The best-run warehouses in the nation stick to tight schedules and work like well-oiled machines. Accomplishing this level of efficiency doesn’t happen accidentally, though. It takes effort and a keen awareness of various daily warehouse operation mistakes you need to avoid. Making predictable and easily avoidable mistakes wastes time and money and ultimately costs your customers’ trust. To improve, you need to be aware of stocking errors and staffing, and you must seek to improve the inventory system and other procedures.
Warehouse Operation Mistakes #1 – Errors in Stocking Choices
Nothing slows progress down as much as an inventory that doesn’t focus on necessity. Stocking too many items makes locating and securing stock a struggle. On the other hand, an insufficiently small inventory leads to back-ordered products and unhappy customers who must wait for the rest of their purchases to arrive. The best system is to carefully maintain a lean inventory that reflects the average order needs. Only stock surpluses of items that will unquestionably sell out and thus not linger in spaces where you can store more relevant things. Stock just enough of everything else to meet customers’ orders and have extra products so that you can handle unusually large orders.

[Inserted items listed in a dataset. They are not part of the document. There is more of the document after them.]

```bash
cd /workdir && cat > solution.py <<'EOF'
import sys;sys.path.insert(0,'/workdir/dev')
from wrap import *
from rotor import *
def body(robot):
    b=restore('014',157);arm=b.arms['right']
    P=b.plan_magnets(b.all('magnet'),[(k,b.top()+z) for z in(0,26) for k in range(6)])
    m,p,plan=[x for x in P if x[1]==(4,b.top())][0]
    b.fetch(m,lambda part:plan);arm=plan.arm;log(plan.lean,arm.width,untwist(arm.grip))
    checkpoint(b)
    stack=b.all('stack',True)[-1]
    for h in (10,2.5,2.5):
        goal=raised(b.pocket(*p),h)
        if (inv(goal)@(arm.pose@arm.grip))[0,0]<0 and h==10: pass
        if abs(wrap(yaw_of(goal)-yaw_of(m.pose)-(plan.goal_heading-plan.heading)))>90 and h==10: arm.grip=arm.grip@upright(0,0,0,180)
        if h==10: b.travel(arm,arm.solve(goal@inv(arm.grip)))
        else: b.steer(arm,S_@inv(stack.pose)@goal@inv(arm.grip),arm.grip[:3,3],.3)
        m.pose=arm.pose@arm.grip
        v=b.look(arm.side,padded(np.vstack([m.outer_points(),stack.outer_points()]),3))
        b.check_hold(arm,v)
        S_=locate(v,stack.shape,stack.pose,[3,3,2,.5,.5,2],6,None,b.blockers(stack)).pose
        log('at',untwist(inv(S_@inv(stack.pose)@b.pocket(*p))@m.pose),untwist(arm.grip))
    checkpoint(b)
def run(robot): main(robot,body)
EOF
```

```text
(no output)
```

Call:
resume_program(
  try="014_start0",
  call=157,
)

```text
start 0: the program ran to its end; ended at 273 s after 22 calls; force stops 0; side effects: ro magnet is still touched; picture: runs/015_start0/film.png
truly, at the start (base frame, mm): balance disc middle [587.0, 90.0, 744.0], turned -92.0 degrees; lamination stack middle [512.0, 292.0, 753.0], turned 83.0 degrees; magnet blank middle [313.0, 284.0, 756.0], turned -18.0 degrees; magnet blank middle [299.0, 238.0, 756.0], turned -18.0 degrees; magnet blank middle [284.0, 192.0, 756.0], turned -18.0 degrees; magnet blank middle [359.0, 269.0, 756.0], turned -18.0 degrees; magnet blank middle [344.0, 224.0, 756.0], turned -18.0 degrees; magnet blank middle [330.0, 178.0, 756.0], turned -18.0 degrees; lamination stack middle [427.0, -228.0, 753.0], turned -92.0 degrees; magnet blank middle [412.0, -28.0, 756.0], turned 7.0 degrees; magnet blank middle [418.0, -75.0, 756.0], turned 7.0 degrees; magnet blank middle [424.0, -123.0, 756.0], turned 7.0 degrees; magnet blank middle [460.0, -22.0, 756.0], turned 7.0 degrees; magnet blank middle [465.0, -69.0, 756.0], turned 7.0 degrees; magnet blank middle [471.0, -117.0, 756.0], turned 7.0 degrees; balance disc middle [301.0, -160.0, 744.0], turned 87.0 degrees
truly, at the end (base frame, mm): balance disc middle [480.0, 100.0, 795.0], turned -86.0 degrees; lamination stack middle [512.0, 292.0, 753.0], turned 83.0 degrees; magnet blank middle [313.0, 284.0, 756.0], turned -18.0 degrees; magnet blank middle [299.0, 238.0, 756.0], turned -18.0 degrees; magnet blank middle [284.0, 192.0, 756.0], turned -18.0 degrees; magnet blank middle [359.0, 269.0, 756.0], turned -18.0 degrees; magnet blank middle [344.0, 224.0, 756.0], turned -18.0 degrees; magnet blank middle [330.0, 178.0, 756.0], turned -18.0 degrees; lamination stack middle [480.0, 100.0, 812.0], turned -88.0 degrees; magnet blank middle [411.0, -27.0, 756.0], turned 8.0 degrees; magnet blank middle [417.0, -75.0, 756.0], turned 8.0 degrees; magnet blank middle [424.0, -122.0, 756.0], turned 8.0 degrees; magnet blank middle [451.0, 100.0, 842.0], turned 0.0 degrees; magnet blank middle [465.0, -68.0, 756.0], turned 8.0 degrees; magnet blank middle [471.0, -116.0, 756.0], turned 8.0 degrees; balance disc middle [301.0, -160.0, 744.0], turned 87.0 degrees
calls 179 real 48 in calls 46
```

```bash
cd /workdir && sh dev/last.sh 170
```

Warehouse Operation Mistakes #2 – Understaffing the Warehouse
Besides the workforce, the biggest daily warehouse operation mistake you need to avoid is failing to account for your mechanical force. Warehouses are dead in the water without the right tools to move inventory to and from shelves. An adequately equipped warehouse should have the correct number of palette jacks, L-carts, and forklifts to get the job done. What’s more, you should ensure you adequately maintain every forklift and have backup new or refurbished batteries charged and ready to go.
Warehouse Operation Mistakes #3 – Failing To Optimize Procedures
A well-organized inventory and a properly equipped staff are nothing without a quality operations plan. Every warehouse must make the proper training plan accessible to team members. It’s also vital to arrange the warehouse inventory logically and lay it out to assist a smooth flow of traffic. Finally, to be truly efficient, you must streamline the pick path as much as possible. Employees need to find the tools and supplies required to prep packages and rapidly move items out to ship.